Data: 19/10/2018 ‐ Sala: TV 5 ‐ Horário: 10:51‐10:56 ‐ Forma de Apresentação: E‐pôster (pôster eletrônico)
Introdução: O isolamento de Klebsiella pneumoniae multidroga‐resistente tem crescido exponencialmente nos últimos anos e está associado a infecções graves de diversos sítios com altas taxas de morbidade e mortalidade. Assim, a determinação dos mecanismos pelos quais essa bactéria desenvolve a resistência, bem como sua compreensão epidemiológica, é de extrema importância no manejo terapêutico e em ações de controle para essas infecções.
Objetivo: Fazer a caracterização molecular de 35 isolados de K. pneumoniae resistentes a carbapenêmicos e a polimixina B obtidos de amostras clínicas de um hospital terciário em Bauru, SP.
Metodologia: Os isolados foram provenientes de culturas clínicas oriundas de diversos sítios coletados de abril de 2016 a julho de 2017. As identificações fenotípicas e os testes de sensibilidade foram feitos pelo método automatizado Vitek 2® (BioMérieux). Em seguida, os isolados foram submetidos à caracterização molecular, para identificar os genes plasmidiais através da pesquisa dos genes de resistência aos carbapenêmicos blaKPC, blaNDM, e blaOXA‐48 e à polimixina B, mcr‐1, com o uso de de PCR Multiplex.
Resultado: Das 35 amostras, 34 expressaram o gene blaKPC. Por outro lado, não foram observadas expressões dos genes blaNDM, blaOXA‐48 e mcr‐1.
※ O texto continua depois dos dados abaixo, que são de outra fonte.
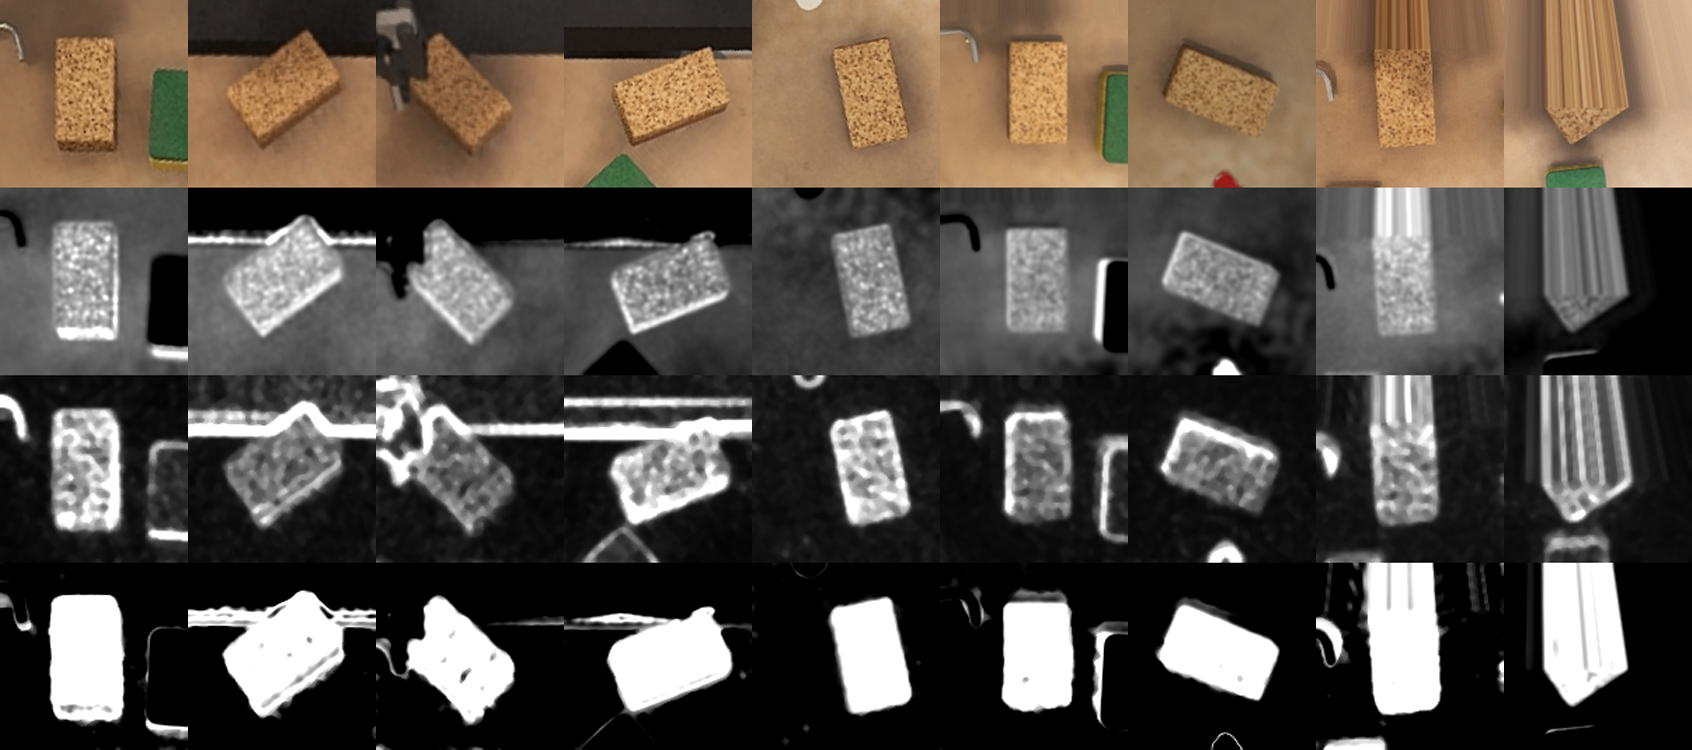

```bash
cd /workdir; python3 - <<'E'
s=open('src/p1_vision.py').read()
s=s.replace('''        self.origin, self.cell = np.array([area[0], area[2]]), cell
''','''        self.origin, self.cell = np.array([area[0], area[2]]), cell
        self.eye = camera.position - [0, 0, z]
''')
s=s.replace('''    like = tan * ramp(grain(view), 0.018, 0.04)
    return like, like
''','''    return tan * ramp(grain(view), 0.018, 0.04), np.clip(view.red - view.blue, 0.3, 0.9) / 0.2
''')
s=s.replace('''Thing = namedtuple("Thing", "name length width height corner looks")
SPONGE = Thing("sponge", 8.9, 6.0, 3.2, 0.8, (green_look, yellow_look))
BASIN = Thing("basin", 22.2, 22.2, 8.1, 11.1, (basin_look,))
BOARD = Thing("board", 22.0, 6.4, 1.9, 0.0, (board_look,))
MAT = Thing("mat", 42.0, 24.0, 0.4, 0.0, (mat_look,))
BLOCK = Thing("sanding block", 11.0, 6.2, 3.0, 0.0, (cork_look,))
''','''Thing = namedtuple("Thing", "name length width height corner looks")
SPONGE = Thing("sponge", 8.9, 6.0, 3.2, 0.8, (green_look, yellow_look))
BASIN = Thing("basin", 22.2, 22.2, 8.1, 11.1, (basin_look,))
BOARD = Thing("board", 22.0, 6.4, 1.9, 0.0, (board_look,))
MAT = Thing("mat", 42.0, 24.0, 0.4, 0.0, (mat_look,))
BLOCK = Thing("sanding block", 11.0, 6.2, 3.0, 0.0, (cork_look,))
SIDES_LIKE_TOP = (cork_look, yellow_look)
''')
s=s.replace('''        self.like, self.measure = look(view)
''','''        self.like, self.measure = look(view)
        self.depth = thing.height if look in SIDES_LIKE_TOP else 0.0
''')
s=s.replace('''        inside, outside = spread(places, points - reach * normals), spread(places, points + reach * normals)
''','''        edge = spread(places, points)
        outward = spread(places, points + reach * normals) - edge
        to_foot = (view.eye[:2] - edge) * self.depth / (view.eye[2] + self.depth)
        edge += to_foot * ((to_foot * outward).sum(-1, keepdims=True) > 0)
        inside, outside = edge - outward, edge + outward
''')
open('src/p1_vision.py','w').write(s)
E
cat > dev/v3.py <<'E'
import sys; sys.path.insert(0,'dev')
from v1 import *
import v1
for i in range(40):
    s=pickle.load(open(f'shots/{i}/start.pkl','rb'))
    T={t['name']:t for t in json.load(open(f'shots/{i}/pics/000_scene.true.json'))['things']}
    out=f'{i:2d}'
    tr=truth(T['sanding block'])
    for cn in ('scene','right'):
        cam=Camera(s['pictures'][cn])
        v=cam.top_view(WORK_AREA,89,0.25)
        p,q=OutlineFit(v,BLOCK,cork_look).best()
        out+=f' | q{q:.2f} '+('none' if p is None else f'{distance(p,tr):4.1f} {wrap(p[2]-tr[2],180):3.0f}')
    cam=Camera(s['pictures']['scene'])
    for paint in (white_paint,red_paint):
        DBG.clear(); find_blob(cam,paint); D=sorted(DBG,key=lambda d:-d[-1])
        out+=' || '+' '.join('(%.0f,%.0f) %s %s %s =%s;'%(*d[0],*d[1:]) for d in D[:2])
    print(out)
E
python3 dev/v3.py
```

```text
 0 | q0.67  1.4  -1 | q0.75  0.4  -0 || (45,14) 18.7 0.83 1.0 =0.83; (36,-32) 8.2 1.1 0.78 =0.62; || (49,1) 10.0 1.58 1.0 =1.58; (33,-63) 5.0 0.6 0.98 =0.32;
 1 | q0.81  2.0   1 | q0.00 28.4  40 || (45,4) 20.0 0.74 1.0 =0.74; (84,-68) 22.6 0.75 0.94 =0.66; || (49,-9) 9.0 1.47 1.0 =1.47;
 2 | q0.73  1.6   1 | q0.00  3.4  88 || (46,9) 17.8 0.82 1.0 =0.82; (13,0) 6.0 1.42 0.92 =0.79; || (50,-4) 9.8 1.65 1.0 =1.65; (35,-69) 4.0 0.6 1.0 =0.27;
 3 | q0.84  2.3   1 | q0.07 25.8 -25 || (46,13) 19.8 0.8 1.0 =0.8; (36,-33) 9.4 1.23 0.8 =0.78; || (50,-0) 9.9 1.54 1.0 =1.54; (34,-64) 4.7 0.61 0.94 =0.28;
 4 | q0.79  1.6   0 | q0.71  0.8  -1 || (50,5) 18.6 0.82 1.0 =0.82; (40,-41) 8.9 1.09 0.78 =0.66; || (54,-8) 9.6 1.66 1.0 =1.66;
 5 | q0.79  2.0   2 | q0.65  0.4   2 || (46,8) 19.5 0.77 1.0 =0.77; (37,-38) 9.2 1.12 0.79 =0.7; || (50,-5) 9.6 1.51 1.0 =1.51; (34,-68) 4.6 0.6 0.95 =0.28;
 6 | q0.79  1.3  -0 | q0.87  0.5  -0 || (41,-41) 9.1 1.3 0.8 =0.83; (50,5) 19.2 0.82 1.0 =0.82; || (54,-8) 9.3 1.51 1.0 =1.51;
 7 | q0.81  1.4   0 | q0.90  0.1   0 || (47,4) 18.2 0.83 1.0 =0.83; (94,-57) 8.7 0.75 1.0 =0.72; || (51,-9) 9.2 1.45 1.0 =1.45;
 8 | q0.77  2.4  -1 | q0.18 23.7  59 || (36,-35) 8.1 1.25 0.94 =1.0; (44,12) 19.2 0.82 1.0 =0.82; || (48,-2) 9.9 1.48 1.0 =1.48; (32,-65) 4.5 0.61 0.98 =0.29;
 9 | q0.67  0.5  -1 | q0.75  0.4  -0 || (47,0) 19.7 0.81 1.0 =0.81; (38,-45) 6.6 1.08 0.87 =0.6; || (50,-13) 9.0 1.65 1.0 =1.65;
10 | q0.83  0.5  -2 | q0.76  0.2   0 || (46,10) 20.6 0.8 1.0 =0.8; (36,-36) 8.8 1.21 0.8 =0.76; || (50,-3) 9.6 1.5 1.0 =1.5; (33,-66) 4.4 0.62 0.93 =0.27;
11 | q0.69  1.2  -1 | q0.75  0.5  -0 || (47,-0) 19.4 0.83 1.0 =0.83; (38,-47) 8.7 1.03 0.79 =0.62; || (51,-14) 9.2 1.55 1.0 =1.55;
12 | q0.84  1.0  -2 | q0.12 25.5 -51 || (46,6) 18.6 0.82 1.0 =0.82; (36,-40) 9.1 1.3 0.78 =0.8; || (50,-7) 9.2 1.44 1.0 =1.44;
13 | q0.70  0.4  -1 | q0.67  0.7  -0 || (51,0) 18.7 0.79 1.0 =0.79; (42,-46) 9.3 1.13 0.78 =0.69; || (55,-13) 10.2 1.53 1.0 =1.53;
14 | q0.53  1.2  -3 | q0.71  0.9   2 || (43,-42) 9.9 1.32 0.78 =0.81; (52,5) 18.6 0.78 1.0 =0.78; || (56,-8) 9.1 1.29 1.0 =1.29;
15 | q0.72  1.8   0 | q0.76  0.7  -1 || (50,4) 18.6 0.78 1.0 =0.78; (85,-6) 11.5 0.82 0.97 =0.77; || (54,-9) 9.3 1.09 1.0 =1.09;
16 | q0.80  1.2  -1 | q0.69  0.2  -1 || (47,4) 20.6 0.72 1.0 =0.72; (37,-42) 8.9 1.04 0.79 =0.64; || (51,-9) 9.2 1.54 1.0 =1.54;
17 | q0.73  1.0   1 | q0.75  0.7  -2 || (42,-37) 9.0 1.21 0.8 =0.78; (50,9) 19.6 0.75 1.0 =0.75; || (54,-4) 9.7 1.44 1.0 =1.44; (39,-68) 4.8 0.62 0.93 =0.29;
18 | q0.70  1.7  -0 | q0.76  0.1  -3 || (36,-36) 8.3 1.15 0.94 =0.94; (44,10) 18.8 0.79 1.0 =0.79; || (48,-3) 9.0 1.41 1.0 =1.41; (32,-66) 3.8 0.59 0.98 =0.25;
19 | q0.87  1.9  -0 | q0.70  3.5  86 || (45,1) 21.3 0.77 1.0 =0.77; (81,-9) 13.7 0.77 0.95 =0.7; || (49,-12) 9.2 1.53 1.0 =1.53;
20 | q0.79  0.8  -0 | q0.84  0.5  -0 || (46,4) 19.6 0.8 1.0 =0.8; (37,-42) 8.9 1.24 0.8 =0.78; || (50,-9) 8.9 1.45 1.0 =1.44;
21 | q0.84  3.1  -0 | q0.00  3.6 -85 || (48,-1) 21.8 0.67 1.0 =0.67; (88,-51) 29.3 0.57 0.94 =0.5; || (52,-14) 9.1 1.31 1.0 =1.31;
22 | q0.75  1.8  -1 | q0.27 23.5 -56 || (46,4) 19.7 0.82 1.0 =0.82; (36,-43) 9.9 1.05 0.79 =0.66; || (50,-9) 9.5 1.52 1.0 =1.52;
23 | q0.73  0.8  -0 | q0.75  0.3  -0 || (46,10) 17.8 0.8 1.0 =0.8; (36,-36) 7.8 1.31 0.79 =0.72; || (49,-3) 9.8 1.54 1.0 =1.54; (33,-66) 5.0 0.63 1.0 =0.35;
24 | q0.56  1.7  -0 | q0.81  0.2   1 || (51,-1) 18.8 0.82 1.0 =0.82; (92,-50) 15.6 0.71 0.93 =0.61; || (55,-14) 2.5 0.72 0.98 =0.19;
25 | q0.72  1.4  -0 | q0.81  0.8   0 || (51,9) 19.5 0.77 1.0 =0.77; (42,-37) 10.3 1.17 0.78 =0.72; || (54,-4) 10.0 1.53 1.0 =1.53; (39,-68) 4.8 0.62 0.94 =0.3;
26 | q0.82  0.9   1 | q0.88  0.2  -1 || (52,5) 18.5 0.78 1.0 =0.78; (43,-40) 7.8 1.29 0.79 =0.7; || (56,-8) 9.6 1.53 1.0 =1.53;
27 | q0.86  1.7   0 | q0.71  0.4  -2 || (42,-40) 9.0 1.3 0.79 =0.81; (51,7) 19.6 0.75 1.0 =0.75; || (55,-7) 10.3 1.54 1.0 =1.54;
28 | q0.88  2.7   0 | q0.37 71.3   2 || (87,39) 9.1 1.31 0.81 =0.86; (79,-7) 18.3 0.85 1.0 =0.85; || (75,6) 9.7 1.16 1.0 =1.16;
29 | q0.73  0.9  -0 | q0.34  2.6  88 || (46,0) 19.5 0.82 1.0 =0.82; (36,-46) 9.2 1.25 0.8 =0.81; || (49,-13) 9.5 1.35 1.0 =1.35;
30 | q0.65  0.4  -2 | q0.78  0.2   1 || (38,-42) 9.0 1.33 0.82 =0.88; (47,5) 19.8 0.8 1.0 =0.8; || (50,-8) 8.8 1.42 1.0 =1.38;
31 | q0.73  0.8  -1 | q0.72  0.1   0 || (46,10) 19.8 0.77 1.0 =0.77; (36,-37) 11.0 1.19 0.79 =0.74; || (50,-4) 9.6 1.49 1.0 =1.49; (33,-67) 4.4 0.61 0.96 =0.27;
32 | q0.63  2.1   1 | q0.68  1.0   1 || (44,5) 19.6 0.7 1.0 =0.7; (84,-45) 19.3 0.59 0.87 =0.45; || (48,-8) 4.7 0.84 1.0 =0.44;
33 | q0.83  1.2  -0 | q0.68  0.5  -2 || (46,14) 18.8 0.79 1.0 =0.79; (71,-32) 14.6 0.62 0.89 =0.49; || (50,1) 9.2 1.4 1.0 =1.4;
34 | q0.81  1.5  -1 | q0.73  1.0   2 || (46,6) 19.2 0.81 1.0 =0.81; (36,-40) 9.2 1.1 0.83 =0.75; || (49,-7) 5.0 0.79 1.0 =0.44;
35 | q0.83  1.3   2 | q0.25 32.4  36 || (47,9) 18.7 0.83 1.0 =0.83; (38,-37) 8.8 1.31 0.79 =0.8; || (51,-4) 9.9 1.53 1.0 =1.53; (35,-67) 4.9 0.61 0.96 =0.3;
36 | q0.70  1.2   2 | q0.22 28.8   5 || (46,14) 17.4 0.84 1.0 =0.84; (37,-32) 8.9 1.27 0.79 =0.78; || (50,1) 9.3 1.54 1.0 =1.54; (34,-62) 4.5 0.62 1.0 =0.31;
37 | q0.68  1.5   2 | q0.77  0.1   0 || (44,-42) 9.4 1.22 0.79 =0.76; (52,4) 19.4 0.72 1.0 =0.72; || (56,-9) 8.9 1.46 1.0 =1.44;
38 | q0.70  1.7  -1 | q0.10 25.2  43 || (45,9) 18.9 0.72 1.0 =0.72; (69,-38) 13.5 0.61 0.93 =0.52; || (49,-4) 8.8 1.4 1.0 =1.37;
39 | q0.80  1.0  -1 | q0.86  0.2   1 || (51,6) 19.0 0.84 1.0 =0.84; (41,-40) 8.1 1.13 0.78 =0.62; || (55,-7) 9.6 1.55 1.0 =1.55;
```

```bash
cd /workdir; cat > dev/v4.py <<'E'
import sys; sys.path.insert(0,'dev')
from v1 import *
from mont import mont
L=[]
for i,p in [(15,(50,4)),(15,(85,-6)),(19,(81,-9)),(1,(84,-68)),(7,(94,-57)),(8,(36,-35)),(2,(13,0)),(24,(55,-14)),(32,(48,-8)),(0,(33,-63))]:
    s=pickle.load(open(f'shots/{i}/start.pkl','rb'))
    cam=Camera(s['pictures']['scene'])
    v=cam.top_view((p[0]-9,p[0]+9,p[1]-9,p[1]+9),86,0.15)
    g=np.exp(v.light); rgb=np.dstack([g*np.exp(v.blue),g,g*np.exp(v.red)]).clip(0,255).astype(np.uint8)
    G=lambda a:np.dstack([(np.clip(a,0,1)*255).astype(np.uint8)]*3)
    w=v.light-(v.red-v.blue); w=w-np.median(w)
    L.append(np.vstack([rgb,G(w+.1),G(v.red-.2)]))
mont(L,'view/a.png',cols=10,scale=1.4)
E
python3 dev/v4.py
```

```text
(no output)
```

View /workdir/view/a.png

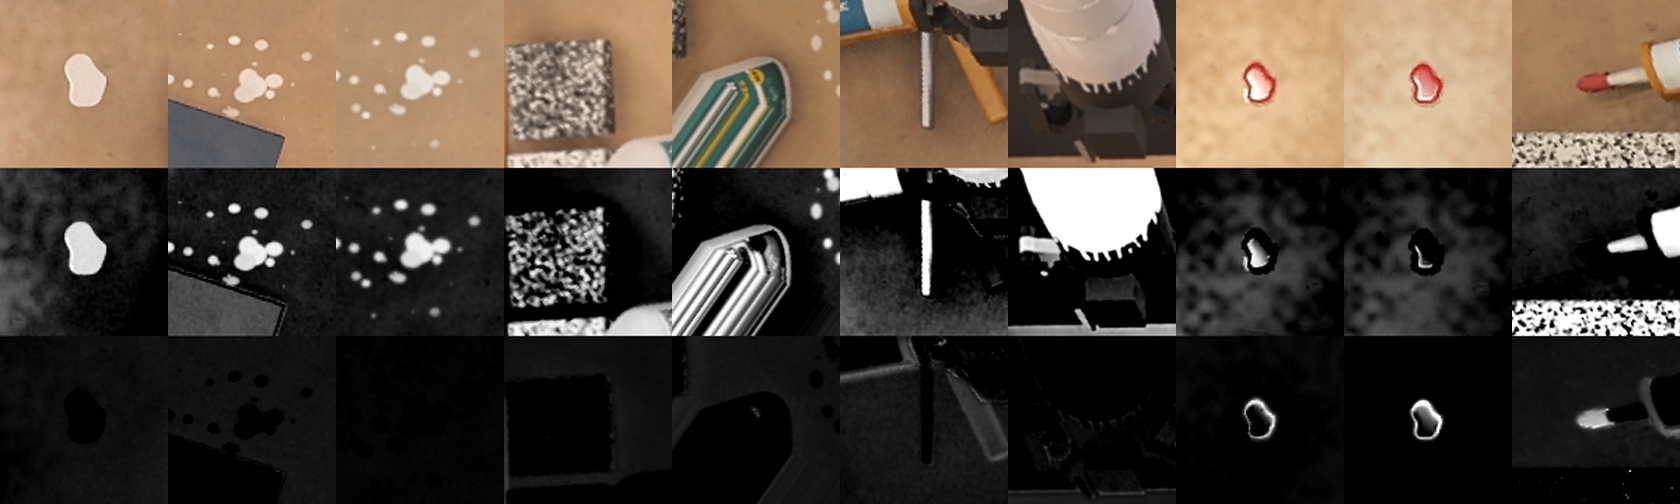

Discussão/conclusão: A identificação fenotípica de resistência a carbapenêmicos foi confirmada pelos ensaios de biologia molecular que identificaram o envolvimento do gene blaKPC; esse gene é responsável por expressar uma enzima hidrolítica que confere resistência a todos os antimicrobianos β‐lactâmicos. Apenas uma amostra não demonstrou a presença de genes relacionados a carbapenemases, sugeriu que sua resistência aos carbapenêmicos seja devida a alterações na permebealidade da membrana celular associada à hiperprodução de β‐lactamases do tipo AmpC ou ESBL. Interessantemente, não foram encontradas amostras com a presença do gene plasmidial mcr‐1, sugeriu que a resistência às polimixinas ocorra por mecanismos cromossomais, devido a mutações ou adaptação a estímulos ambientais adversos. Em conjunto, esses resultados são relevantes por contribuir para a compreensão do perfil epidemiológico da instituição, bem como demonstrar a presença e a disseminação de plasmídios de resistência a drogas de amplo espectro, e devem conduzir a medidas eficazes de controle de sua disseminação.